La città, sorta sugli aneliti di libertà della Lega
Lombarda, aveva molti nemici: Pavia ne temeva l'espansione, il Marchese
del Monferrato voleva tornare in possesso di quei territori e
l'imperatore era deciso a distruggerla per eliminare uno dei simboli
della rivolta della Lega contro l'impero. I fatti decisivi si svolsero
durante il periodo di Pasqua: il Barbarossa temendo di essere chiuso tra
l'esercito degli assediati e l'esercito della Lega, che stava arrivando
in soccorso della città, tentò di ottenere il successo per mezzo di un
tradimento. Stipulò una tregua con gli Alessandrini valevole per i tre
giorni santi della Pasqua, ma usò questo tempo per far scavare un
tunnel che sbucava dentro la città. Nella notte del venerdì santo
tentò la sortita, ma le sentinelle riuscirono ad avvertire in tempo la
popolazione: fu sventato l'attacco proditorio e, anzi, gli Alessandrini
spalancarono la città e attaccarono l'esercito nemico, che si disperse
per le campagne, ponendo così fine alle mire dell'imperatore.
Questa la storia vera, che va d'accordo con la
tradizione sino al punto in cui la città, soffrendo per mancanza di
viveri, era decisa a cercare una salvezza solo col proprio valore. Ed
ecco che, mentre gli Alessandrini si apprestavano all'ultimo sacrificio,
arriva a portare il suo aiuto un uomo del popolo, vecchio d'anni e di
senno, di nome Gagliaudo, che ideò uno stratagemma per confondere il
nemico.
Una mattina uscì dalla città assediata e si diresse
verso il campo nemico, facendo finta di condurre al pascolo l'unica
mucca rimastagli, ben foraggiata di tutte le granaglie che era riuscito
a trovare in città. I nemici, non appena lo scoprirono, lo catturarono
e uccisero la bestia, ma alla vista di quanto era nutrita ne furono
tanto meravigliati, che riferirono la cosa all'imperatore. Questi
interrogò Gagliaudo, che fu ben felice di raccontare come la città
fosse fornita di viveri sufficienti per resistere ancora parecchi mesi.
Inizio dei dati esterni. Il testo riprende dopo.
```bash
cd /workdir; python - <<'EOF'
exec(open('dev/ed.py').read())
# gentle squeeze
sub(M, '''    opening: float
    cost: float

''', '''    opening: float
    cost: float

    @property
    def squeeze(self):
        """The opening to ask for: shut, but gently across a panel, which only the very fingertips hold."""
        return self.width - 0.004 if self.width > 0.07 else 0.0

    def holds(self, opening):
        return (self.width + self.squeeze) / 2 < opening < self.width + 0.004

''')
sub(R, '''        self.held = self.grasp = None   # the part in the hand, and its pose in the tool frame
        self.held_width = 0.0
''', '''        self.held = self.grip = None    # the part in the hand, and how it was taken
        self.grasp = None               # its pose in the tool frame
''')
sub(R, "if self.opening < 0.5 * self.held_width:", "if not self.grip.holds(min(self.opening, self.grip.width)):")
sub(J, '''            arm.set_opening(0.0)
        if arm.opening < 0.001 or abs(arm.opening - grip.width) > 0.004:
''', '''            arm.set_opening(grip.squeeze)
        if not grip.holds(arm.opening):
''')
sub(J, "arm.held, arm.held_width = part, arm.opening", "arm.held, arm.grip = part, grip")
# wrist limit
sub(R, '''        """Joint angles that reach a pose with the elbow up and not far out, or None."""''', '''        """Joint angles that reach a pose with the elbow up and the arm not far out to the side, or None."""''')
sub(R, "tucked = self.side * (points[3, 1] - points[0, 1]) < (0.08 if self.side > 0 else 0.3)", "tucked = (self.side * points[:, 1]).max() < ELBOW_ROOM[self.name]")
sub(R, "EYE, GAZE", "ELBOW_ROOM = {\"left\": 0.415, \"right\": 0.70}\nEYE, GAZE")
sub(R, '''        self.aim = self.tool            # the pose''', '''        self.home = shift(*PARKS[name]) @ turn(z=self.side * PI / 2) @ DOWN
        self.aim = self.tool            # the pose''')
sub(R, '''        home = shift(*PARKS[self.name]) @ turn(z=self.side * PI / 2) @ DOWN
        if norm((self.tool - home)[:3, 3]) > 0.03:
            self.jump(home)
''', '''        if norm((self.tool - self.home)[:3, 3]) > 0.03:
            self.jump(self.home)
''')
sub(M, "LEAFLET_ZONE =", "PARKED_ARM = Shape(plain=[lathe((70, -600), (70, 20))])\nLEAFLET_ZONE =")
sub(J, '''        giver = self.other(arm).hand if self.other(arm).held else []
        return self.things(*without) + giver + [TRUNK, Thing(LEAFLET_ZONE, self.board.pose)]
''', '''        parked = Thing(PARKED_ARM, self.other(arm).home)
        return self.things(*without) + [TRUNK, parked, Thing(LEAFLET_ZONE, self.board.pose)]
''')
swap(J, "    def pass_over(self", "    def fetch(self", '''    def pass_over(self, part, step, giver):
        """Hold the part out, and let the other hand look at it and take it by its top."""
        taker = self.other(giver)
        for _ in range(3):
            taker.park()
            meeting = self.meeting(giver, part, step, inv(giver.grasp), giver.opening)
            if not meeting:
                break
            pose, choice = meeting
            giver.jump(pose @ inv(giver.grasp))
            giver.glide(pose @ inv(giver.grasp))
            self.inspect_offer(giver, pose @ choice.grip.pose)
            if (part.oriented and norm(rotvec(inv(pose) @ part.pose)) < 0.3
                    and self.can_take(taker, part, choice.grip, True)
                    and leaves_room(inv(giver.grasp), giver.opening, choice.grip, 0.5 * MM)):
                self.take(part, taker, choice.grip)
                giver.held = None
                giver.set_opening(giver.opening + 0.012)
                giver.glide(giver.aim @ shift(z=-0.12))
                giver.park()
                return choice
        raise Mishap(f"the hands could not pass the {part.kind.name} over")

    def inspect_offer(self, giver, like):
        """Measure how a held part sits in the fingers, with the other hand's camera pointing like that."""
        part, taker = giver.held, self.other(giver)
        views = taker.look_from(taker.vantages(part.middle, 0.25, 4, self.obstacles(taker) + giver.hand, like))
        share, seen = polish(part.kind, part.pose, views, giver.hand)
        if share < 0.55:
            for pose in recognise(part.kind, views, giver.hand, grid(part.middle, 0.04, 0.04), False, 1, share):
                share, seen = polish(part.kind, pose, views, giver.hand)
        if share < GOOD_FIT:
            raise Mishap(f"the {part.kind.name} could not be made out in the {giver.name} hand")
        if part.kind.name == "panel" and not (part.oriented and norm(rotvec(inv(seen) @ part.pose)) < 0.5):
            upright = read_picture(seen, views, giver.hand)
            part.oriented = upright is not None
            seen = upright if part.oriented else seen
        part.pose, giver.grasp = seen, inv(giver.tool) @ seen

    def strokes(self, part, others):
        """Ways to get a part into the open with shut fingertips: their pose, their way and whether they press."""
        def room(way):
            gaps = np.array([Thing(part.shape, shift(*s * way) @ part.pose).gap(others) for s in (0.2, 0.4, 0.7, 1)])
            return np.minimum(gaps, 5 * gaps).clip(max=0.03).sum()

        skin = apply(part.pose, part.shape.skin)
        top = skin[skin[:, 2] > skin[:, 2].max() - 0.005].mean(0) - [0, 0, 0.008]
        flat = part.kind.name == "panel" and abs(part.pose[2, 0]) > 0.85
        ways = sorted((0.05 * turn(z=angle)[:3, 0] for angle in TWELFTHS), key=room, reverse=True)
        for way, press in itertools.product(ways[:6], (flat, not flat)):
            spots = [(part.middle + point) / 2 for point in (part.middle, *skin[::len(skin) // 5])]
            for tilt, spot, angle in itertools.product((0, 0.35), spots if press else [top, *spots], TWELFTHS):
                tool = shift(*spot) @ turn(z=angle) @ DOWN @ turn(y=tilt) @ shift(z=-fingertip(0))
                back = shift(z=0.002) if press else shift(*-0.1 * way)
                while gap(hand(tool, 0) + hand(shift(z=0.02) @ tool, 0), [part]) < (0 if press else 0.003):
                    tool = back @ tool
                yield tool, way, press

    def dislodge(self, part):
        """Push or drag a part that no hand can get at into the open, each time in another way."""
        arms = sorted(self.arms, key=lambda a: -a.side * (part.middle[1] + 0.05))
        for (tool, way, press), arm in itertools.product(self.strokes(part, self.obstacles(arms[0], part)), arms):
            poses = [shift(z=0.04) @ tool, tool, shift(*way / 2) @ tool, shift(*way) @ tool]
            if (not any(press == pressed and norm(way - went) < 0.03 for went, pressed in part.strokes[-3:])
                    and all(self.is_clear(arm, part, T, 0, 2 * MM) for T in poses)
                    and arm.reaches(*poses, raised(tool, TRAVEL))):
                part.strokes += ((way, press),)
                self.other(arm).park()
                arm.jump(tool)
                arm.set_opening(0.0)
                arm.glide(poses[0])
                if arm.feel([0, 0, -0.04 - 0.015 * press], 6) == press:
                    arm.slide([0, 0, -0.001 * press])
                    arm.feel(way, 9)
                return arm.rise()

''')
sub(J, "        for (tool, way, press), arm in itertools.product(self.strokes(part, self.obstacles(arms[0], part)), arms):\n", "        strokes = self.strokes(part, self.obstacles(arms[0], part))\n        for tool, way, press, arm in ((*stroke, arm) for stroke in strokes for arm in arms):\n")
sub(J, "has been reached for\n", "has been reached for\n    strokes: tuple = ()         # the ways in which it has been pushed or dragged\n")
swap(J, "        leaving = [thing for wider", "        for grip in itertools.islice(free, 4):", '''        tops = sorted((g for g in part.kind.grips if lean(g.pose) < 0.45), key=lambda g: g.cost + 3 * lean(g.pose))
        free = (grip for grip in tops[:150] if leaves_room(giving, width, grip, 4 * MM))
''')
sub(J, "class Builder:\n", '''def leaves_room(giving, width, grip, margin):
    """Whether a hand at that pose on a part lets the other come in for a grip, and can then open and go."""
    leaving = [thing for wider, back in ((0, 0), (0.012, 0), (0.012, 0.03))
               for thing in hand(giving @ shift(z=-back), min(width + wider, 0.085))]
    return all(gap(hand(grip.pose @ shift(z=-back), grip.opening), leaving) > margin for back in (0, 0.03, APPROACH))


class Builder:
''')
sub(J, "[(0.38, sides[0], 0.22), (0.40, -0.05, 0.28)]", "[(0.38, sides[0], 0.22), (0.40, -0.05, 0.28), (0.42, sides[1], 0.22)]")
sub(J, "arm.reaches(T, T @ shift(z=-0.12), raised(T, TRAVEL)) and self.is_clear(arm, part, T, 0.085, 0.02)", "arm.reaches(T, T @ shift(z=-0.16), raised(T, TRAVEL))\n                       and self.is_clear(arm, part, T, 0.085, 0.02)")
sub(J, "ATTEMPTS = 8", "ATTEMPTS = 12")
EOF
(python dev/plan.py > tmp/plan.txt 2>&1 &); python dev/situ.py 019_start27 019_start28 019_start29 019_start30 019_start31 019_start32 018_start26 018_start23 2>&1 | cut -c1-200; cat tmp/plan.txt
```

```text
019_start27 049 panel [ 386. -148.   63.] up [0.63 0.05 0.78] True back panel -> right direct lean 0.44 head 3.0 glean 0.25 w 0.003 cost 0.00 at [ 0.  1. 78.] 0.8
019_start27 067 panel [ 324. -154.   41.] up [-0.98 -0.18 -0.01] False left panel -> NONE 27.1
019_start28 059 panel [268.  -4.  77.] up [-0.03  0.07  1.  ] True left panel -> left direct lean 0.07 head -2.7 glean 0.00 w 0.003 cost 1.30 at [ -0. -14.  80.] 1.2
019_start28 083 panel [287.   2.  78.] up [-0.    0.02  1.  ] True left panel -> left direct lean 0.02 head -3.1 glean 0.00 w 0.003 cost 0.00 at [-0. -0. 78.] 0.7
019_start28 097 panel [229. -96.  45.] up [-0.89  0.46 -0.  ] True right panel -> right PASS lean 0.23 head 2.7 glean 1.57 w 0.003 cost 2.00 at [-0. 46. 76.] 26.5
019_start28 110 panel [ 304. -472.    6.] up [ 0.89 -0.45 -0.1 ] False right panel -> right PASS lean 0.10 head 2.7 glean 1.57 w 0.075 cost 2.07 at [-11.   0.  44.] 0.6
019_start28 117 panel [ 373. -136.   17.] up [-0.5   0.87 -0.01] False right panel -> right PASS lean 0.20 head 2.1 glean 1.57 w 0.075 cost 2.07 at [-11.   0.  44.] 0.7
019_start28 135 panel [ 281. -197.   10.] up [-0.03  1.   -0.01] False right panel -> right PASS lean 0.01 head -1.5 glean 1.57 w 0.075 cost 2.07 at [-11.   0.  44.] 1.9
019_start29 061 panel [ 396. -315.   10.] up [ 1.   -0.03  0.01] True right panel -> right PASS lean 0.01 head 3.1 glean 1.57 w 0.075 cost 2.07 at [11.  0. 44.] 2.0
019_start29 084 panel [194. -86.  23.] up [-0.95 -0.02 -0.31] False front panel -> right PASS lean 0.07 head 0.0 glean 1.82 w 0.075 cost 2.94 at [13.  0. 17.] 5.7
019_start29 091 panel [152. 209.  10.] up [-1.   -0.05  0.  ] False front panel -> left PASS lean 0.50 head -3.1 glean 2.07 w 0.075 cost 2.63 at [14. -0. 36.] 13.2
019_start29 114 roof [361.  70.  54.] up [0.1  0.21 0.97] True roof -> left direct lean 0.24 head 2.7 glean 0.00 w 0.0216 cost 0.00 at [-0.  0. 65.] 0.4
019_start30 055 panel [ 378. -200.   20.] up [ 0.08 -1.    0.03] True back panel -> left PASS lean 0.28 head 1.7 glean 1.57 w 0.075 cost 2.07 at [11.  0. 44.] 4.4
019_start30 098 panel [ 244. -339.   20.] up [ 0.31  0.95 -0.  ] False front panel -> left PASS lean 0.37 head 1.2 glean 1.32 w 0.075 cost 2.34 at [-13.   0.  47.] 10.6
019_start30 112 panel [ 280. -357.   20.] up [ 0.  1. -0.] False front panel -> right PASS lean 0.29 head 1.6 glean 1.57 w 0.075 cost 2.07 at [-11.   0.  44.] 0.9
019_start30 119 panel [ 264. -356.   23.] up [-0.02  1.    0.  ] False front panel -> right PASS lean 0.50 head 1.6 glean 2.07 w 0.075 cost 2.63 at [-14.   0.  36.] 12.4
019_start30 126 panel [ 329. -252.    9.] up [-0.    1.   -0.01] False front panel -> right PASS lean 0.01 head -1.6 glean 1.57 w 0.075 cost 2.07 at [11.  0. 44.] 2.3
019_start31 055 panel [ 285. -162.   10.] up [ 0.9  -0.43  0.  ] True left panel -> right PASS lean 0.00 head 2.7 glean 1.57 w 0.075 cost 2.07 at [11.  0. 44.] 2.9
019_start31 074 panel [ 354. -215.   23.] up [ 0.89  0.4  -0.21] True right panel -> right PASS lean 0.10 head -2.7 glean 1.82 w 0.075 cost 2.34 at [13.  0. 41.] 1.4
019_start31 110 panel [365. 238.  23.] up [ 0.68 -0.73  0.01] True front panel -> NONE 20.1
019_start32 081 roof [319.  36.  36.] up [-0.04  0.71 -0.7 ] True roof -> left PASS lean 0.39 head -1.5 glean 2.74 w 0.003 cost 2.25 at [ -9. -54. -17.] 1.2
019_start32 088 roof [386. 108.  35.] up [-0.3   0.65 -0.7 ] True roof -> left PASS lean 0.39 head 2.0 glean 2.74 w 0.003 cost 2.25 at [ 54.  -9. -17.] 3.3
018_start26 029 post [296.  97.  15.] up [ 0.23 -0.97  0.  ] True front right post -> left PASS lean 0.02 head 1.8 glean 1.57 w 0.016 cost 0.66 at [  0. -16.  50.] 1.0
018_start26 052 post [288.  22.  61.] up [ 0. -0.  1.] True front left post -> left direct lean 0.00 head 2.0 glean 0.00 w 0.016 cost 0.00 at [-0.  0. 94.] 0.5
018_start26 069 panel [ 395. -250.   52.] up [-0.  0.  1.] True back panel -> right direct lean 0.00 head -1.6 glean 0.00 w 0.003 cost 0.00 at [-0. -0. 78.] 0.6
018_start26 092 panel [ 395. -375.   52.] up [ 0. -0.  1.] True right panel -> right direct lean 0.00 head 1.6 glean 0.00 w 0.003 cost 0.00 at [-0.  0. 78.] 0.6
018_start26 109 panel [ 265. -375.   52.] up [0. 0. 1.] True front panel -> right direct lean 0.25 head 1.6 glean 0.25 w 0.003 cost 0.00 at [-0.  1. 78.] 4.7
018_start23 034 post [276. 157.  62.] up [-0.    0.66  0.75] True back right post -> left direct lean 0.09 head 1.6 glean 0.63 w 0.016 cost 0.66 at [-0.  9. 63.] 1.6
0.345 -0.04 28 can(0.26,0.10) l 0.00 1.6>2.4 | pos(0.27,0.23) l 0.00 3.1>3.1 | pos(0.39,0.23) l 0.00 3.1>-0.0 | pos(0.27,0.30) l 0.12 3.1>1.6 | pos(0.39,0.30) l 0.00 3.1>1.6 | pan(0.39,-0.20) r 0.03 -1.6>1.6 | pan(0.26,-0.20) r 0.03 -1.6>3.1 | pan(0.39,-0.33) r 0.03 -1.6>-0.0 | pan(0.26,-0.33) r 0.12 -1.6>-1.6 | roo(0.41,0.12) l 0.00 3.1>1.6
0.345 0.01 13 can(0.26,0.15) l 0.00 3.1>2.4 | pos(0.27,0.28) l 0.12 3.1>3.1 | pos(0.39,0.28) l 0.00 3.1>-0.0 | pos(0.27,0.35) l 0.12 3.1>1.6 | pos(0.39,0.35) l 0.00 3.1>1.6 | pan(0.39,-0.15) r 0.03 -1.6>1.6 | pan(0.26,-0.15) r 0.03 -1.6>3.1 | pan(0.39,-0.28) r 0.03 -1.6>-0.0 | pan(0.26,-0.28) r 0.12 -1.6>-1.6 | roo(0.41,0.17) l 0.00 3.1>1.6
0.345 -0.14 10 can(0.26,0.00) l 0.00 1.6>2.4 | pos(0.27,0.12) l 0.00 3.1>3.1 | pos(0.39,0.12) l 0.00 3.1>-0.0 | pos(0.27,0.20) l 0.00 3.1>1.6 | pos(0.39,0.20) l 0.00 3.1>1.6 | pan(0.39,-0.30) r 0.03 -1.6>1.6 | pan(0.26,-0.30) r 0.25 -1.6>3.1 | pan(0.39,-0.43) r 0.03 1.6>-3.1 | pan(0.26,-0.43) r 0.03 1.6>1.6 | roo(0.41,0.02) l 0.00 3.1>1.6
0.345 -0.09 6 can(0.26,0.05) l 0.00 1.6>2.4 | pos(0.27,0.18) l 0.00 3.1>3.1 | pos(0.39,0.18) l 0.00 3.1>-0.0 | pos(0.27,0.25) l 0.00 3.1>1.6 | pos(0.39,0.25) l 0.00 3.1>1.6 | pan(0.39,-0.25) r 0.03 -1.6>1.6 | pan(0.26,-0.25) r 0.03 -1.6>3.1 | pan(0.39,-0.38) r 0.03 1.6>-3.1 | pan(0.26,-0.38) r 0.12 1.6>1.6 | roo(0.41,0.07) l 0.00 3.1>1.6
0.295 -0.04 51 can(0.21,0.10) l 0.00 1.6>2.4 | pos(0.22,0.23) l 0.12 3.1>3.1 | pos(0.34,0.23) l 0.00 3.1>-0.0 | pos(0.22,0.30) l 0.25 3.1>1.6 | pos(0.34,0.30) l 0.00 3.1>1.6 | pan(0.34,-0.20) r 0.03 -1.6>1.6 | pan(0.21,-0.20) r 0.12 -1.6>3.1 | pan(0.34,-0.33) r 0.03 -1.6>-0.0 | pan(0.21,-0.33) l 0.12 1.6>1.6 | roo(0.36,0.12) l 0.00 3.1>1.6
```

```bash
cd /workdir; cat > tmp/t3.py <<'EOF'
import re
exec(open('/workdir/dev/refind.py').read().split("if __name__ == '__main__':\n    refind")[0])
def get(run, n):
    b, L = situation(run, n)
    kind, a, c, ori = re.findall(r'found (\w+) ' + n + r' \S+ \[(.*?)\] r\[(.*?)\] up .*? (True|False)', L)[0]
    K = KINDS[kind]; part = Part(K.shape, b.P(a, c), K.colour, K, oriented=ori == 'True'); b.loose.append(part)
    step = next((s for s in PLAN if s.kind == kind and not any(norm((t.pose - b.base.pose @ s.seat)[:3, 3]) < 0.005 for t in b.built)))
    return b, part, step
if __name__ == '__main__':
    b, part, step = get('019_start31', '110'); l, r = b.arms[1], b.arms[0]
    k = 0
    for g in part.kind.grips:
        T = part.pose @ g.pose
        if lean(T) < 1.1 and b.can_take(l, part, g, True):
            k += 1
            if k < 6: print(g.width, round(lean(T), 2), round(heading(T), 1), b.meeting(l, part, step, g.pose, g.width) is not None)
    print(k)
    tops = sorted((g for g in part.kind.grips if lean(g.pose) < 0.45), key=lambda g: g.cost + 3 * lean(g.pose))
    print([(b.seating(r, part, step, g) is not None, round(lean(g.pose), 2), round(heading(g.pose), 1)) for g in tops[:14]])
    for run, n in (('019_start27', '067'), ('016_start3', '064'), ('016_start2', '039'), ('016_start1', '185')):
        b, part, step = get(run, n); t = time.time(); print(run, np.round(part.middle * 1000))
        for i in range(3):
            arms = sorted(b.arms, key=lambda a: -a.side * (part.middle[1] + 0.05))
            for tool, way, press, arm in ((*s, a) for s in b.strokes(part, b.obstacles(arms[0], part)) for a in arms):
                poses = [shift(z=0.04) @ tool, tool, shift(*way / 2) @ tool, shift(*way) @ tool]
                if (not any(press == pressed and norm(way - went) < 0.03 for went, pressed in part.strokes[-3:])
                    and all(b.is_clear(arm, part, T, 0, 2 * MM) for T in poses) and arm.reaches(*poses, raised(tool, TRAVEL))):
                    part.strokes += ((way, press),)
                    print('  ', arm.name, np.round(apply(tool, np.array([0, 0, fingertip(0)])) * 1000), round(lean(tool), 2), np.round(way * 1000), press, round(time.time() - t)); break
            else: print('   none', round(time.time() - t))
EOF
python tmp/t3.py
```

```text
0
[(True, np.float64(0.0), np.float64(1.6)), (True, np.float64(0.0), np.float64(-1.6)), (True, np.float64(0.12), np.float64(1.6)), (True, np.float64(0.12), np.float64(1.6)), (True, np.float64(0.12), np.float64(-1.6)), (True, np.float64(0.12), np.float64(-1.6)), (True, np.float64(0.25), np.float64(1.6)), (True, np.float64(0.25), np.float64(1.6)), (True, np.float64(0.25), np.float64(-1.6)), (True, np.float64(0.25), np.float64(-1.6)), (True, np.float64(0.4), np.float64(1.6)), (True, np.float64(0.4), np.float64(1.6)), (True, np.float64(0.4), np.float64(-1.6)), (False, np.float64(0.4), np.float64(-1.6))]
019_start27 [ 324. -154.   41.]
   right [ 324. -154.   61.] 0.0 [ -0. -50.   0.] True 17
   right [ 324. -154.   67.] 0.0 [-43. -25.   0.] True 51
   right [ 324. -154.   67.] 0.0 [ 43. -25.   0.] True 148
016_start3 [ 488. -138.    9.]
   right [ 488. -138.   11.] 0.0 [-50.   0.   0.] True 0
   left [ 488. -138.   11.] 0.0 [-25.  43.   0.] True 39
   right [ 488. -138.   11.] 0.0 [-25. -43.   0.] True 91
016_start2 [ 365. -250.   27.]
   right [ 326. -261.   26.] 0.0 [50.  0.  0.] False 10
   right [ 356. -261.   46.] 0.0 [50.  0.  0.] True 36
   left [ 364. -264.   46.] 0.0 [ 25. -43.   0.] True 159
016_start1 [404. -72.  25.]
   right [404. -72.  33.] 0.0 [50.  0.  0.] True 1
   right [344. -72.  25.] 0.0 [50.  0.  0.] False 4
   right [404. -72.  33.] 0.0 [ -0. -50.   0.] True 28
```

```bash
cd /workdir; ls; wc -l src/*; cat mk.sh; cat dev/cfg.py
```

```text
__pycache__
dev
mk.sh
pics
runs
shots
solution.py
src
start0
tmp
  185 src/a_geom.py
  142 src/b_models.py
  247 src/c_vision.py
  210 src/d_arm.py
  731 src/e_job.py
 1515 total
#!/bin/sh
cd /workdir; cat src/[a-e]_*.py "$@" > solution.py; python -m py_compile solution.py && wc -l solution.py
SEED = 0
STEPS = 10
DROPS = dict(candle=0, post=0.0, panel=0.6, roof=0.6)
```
Federico, che in questa storiella "di parte" appare abbastanza
sciocco, disperando di conquistare Alessandria si ritirò. Così la
città fu salva, senza lottare, grazie all'astuzia di Gagliaudo.
Ad Alessandria, sulla facciata del duomo, all'angolo
con la via che costeggia l'edificio, vi è un'antica cariatide
medioevale, che la tradizione identifica con Gagliaudo. All'inizio del
Novecento si sparse la voce, probabilmente uno scherzo ben architettato,
che la statua era stata vista muoversi e addirittura urlare nelle notti
di luna piena.
Versione tratta da: Giovanni
Japichino,
Il libro della Croce, studi ed analisi, 1888.
Ulteriori integrazioni da: Renzo Rossotti, Piemonte magico e
misterioso, Newton Compton Editori.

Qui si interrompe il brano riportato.